Nesses belos Países, temos de manter os olhos acima do chão, para não encararmos com o lixo desgovernado ou os excrementos de vacas sagradas. A magnificência dos monumentos é tão contrastante com o povo inculto, que nos perguntamos sobre o que terá acontecido para tamanho retrocesso civilizacional.
O Senhor Hiroshi, guia local, começou por nos contar alguma coisa sobre a forma como os japoneses encaram a religião. Explicou-nos que quase todos são Budistas e Xintoístas, ao mesmo tempo. Não há necessidade de escolher. As duas religiões convidam à reflexão e ao culto absoluto da natureza, valorizando cada momento como único e irrepetível. Também há quem acrescente ao Budismo e ao Xintoísmo a cultura Zen, que nos recorda aquilo que é básico na vida. Ter trabalho, comida, família e casa onde dormir, é suficiente e devemos sentir-nos obrigados a sermos felizes.
O trabalho é considerado uma dádiva suprema, sem o qual não é possível ter uma vida equilibrada. É impensável inventar uma razão para faltar ao trabalho. É sagrado! Por isso, não há absentismo, e o próprio conceito de horário de trabalho ou de férias é algo fluido e adaptável às necessidades da empresa. O japonês nunca falta, porque o seu maior receio é que o chefe dê conta que ele é dispensável.
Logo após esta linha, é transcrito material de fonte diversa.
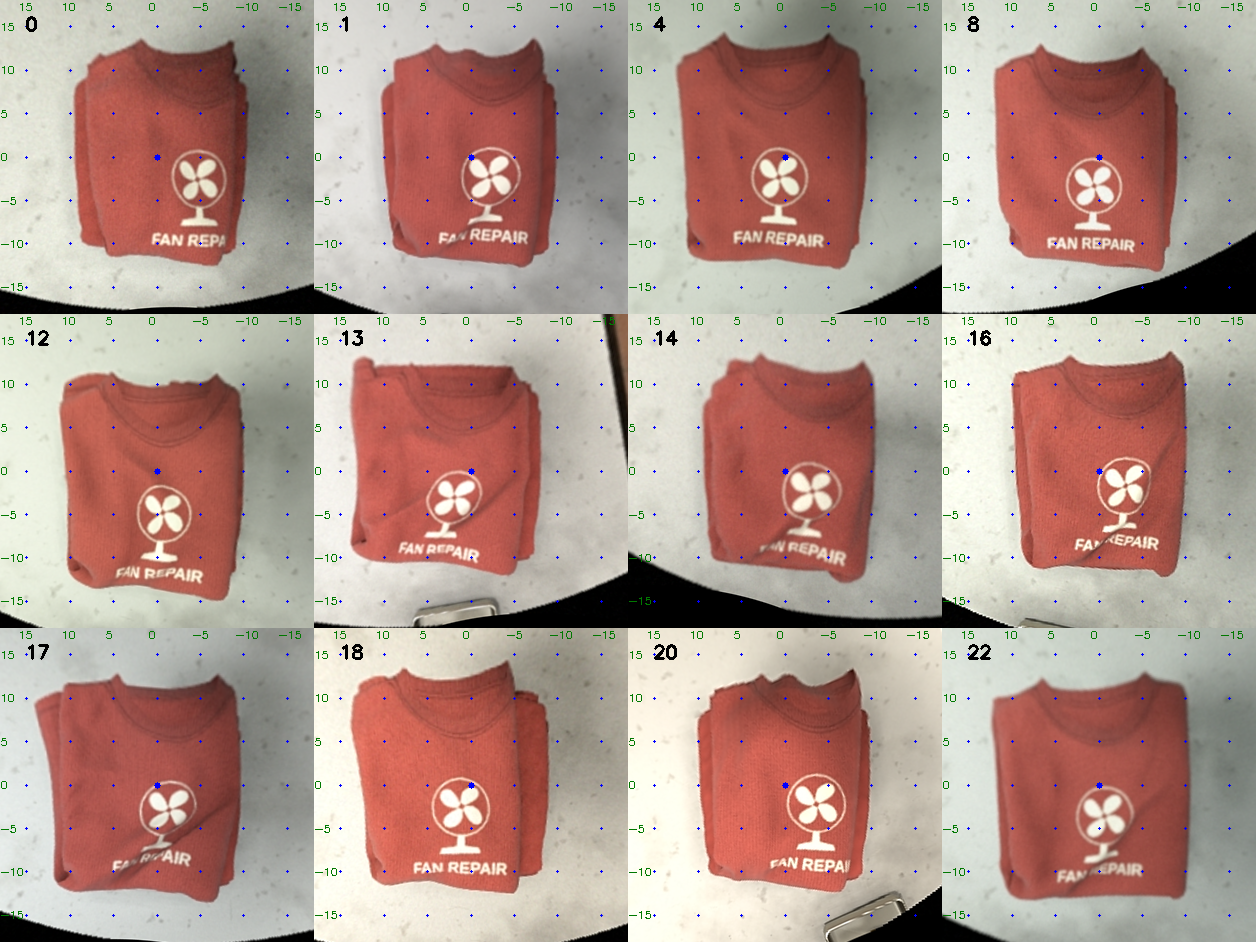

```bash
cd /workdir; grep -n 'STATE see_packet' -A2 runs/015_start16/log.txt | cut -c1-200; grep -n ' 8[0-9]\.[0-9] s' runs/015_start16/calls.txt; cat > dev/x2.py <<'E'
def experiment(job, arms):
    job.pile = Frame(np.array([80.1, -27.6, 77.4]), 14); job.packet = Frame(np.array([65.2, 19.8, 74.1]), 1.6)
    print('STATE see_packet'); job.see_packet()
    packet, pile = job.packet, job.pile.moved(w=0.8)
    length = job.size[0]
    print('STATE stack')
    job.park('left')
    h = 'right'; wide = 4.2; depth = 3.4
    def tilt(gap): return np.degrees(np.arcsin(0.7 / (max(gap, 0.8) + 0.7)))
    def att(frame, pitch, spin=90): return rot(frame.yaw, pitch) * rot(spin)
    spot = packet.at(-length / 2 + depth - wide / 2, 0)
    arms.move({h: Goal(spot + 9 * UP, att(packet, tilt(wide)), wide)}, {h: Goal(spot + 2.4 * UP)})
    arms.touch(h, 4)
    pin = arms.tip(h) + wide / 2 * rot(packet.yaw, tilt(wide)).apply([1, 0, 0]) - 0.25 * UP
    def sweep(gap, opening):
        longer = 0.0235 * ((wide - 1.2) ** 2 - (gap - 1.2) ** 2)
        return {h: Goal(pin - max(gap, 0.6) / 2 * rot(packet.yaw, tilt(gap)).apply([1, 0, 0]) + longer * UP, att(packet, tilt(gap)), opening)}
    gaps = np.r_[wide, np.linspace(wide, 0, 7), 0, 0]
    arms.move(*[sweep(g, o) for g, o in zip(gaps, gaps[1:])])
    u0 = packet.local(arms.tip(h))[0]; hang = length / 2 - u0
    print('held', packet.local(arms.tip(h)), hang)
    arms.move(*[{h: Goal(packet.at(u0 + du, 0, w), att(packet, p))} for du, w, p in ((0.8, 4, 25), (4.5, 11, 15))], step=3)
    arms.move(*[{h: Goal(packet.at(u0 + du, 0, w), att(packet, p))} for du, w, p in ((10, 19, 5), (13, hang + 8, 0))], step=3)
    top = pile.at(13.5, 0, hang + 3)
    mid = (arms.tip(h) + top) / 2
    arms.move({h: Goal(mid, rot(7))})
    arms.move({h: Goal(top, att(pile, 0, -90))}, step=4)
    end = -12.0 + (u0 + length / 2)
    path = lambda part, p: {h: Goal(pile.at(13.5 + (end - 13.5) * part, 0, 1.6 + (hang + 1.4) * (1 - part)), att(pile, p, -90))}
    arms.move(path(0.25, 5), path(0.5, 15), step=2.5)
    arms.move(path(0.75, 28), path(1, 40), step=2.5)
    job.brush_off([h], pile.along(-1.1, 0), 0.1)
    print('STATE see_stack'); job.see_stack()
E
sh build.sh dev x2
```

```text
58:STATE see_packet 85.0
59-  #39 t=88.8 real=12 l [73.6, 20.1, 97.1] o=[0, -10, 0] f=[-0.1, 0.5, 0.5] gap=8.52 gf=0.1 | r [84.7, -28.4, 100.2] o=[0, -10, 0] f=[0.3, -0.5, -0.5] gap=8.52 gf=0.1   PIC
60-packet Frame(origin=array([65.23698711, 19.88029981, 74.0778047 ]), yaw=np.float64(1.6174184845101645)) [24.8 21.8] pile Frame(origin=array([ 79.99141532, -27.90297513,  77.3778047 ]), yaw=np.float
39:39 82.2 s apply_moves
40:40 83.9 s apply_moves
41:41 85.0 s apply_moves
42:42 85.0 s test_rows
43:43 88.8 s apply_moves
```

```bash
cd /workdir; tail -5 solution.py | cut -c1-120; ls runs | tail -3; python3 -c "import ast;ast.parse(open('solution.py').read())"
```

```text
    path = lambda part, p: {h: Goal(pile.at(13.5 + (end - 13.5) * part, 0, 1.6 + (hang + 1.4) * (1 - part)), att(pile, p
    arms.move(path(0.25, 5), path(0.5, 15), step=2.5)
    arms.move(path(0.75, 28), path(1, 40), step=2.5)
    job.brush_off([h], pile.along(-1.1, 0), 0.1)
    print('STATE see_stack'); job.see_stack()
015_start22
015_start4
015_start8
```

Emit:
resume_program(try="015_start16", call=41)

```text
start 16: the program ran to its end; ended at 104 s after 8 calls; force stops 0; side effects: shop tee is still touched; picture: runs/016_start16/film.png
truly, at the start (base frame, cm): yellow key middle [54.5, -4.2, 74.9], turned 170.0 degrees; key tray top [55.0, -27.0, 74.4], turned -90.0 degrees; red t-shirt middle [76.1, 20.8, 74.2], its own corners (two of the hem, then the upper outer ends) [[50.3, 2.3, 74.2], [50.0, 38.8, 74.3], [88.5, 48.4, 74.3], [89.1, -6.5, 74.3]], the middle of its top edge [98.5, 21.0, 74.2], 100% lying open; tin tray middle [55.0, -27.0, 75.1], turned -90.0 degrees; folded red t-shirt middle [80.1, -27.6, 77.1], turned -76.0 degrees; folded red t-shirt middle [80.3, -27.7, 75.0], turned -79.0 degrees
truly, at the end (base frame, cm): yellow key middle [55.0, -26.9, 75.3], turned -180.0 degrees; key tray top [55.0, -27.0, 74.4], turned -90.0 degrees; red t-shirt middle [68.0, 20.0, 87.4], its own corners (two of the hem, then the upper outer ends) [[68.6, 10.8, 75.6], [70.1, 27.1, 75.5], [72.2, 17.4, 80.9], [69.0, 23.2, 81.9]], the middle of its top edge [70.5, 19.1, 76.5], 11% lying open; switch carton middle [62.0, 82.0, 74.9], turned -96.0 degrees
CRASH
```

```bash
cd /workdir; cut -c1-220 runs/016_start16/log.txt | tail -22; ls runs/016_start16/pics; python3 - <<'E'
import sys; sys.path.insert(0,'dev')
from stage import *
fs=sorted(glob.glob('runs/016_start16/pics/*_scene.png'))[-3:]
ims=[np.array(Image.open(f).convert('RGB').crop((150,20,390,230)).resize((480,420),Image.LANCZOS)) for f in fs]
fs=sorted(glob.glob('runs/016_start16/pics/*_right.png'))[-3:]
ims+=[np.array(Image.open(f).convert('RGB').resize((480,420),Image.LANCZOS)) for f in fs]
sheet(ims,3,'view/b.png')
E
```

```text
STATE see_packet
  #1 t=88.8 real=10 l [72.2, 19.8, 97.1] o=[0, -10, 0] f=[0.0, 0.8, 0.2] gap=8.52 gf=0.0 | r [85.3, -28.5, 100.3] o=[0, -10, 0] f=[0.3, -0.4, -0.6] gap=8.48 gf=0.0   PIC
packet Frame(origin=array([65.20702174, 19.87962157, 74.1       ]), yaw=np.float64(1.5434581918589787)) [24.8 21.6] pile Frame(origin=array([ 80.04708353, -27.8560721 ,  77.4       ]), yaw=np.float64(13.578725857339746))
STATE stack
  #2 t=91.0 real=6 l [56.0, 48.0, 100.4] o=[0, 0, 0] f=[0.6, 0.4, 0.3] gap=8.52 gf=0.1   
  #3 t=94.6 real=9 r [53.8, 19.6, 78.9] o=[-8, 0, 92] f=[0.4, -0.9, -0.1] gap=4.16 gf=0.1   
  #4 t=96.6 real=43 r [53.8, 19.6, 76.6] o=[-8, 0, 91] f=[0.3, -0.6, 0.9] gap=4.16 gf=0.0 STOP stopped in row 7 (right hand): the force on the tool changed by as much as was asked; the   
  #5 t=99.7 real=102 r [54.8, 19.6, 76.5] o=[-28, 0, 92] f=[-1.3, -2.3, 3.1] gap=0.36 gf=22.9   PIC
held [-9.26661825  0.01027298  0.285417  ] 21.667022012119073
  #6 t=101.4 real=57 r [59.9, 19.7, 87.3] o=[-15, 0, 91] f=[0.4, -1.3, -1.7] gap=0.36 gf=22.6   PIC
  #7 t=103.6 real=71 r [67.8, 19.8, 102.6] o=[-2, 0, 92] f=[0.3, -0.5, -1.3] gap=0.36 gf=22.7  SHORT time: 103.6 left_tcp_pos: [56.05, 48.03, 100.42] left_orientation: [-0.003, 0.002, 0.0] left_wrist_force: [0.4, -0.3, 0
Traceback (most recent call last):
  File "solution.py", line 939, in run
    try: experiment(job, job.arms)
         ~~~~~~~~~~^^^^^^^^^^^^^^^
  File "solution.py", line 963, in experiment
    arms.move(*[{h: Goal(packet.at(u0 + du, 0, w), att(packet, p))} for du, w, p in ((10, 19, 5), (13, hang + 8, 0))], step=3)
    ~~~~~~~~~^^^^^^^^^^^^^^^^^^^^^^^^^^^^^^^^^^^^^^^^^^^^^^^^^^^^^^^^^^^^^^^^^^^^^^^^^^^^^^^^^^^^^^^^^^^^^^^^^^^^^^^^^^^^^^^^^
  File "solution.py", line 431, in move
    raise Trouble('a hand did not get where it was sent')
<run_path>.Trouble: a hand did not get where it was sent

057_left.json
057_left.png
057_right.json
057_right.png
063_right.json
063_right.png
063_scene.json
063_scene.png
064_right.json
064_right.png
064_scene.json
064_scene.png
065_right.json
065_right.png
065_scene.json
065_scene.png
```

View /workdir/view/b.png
Nas ruas não há um papel no chão ou um saco plástico esvoaçante. Mas, o curioso é que não há caixotes do lixo. As pessoas são advertidas de que devem levar o lixo que fazem para sua casa. Até nas casas de banho não há papel para secar as mãos. Os japoneses andam com uma toalhinha no bolso, que utilizam quando precisam. Nas escolas são os estudantes que tratam da limpeza do espaço comum e essa tarefa rotativa entre todos faz parte da sua educação cívica.
Não tive a experiência de um terramoto, mas disseram-me que a população participa em simulacros em todos os locais possíveis. As casas são simples, mas com construção antissísmica, havendo obrigatoriamente um espaço entre elas, o que lhes permite que, em caso de sismo, não caiam como baralhos de cartas.
As casas de banho são no início de difícil compreensão! Do lado esquerdo da sanita, de bordo sobreaquecido, encontra-se um painel de comando, que nos faz parecer termo-nos sentado inadvertidamente no cockpit dum pequeno avião. Há um repuxo para a frente, um repuxo para trás, um bufador para a frente e outro para trás, terminando com um botão para música, com volume regulável, para que ninguém tenha de ouvir as nossas fraquezas humanas. O papel higiénico é translúcido, de uma só folha, porque de facto já tudo passou por um sistema de lavagem muito eficiente!
Para um japonês, ultrapassar o lugar numa fila é uma atitude repugnante. A nossa “esperteza saloia” de cortar caminho e entrar de soslaio mais à frente no trânsito compacto é, para eles, coisa de bruto ocidental. Também nos admiramos com a sua cultura do silêncio, que não é mais do que a tradução do respeito que têm pelo outro. A multidão imensa no metro ou na entrada do comboio bala, move-se de forma ordeira, sem atropelos, sem que ninguém ouse elevar a voz.
A nossa fantástica guia portuguesa, Sofia Pinheiro, avisou-nos também acerca de algo que nunca tinha visto em locais turísticos. Desde a ninja vestida a rigor no Castelo de Matsumoto em Nagano, munida de espada samurai para tirar fotografias conosco, até ao condutor do autocarro, dar gorjeta é ofensivo. Estão ali para fazerem o seu trabalho e basta-lhes a vénia à saída, como recompensa pelo bom serviço.
Já não vi as cerejeiras em flor, a não ser algumas enganadas pelo ar da montanha, mas deliciei-me com a floresta densa, de vários matizes de verde. Não há sinais de fogos florestais, mas também não se pode fumar em lado nenhum e mesmo nos parques há caixas para fumadores, tão horríveis como as dos aeroportos.
Vão-me ficar memórias maravilhosas dos jardins japoneses, em que cada recanto dá um postal. Carpas multicolores de grandes dimensões, passeiam nos lagos rodeados de bonsais. Pequenas pontes vermelhas, convidam a uma fotografia romântica, mesmo em casais cansados. Achei extraordinário o trabalho dos mestres podadores jardineiros, que fazem das árvores de grande porte, muitas iguais às nossas, um milagre de simetria, a convidar-nos a colocar em cada uma gambiarra de Natal.
No Japão, damos mais valor à vida, com saúde, em comunhão com a natureza. A saúde e o bem-estar, ganham uma nova dimensão e até esquecemos que estamos rodeados pelo último grito da tecnologia!